Pre-announcing a contest for critiques and red teaming

June 1, 2022 update: the contest is now posted. We’ve also compiled a separate resource for criticisms and red teaming.


We’re writing this post to say that we’re interested in running a contest on the Forum for writing that critically engages with theory or work from the EA community.

We are: Lizka (the Content Specialist at CEA), Joshua, and Fin.

Consider this a pre-announcement: we’re still figuring out the details, but we want to commit right now to supporting high-quality critical work within EA — including critiques, questioning, red teaming, and minimal-trust investigations. We think a contest could make a good start.

Why do we think this matters? In short, we think there are some reasons to expect good criticism to be undersupplied relative to its real value. And that matters: as EA grows, it’s going to become increasingly important that we scrutinize the ideas and assumptions behind key decisions — and that we welcome outside experts to do the same.[1]

So we want to run a contest to incentivize and reward the most thoughtful and most action-relevant critical work (cross-)posted to the Forum.[2] The Creative Writing Contest last year would be a good point of comparison, but we’re hopeful the prize pool will be significantly larger this time — perhaps up to around $100k if enough submissions really meet the bar. The judging panel is taking shape already, and we’re looking forward to sharing it.

We’re excited to read about errors in widely-cited analyses, gaps in EA’s philosophical toolset, missing crucial considerations, independent reassessments of key claims, evaluations of EA organizations, suggestions for how to further improve community norms and institutions, and efforts to communicate and ‘steelman’ existing criticisms for an EA audience.

The judging criteria aren’t finalized, but we’re imagining an ideal submission would be:

  • Critical — the piece takes a critical or questioning stance towards some aspect of EA, theory or practice;

  • Important — the issues discussed really matter for our ability to do the most good as a movement;

  • Novel — the piece presents new arguments, or otherwise presents familiar ideas in a new way;

  • Constructive — we can see how the work is decision-relevant (directly or indirectly).
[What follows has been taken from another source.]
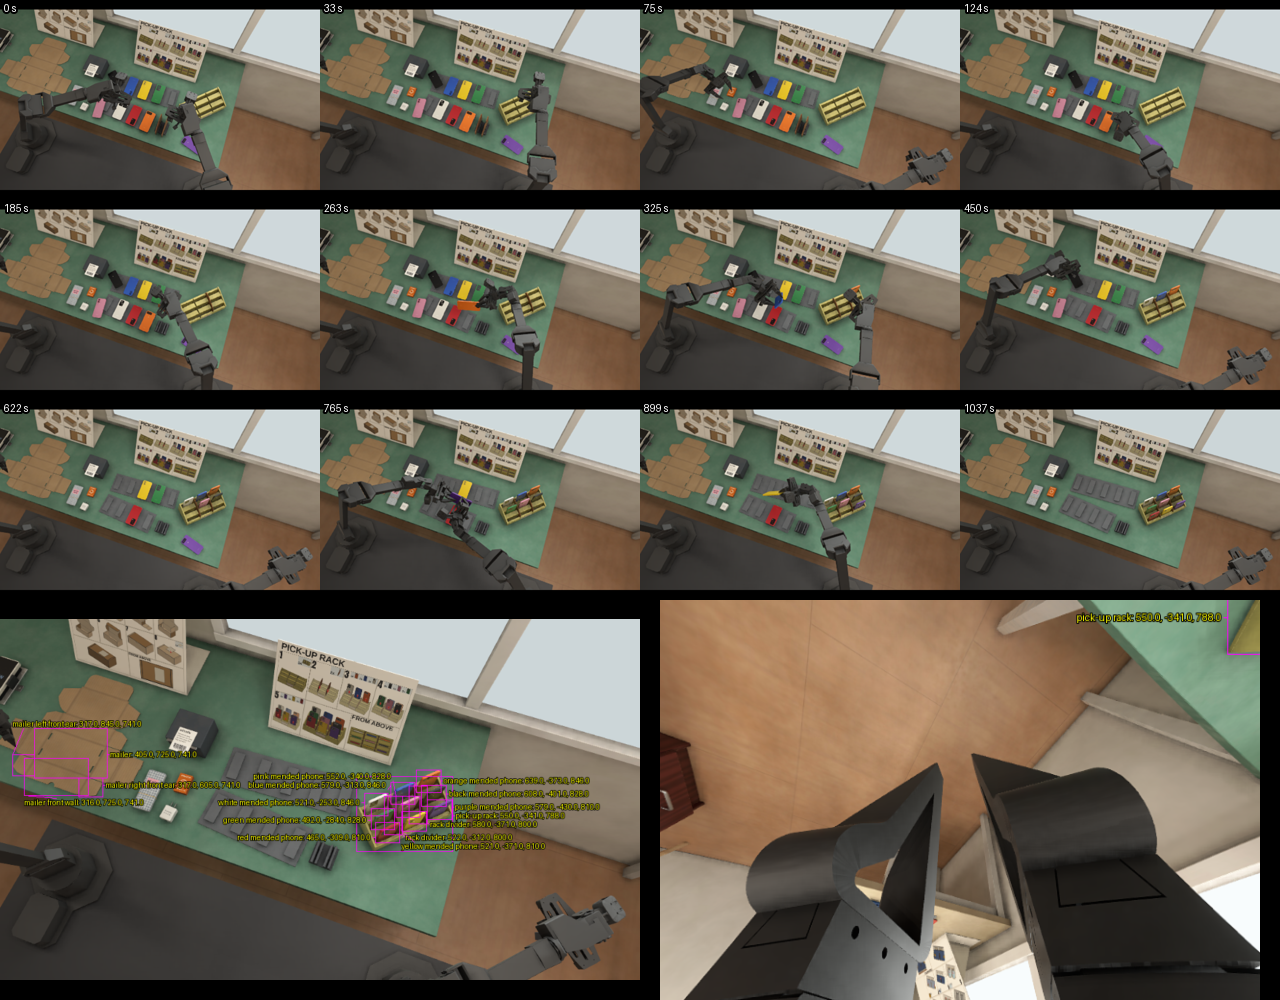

Bonus points for concrete solutions.

We don’t expect that every winning piece needs to do well at every one of these criteria, but we do value them all.

We also want to reward reasoning transparency /​ ‘epistemic legibility’, clarity of writing, ‘punching up’, awareness of context, and a scout mindset. On the other hand, we don’t want to encourage personal attacks or diatribes that are likely to produce much more heat than light. And we hope that subject-matter experts who don’t typically associate with EA find out about this and share insights we haven’t yet heard.

Should you hold off on posting until the contest is properly announced in order to ensure eligibility? You don’t have to: if we go ahead, we’ll accept pieces posted from this week (beginning March 21st, 2022) onwards.[3]

Another reason we’re ‘pre-announcing’ this idea is to hear some initial thoughts from Forum users. We think it’s especially important to get the details right here, so we’d be interested to hear what considerations we should bear in mind, that we might otherwise miss. Thanks!

  1. ^

    Joshua Teperowski Monrad elaborates in his post ‘Rowing and Steering the Effective Altruism Movement’. Fin Moorhouse describes the rationale for a contest in his ‘EA Project Ideas’ post. We also recommend Linch’s shortform post on ‘red teaming papers as an EA training exercise’.

  2. ^

    This should complement, rather than duplicate, the ‘Red Team Challenge’ recently announced by Training for Good.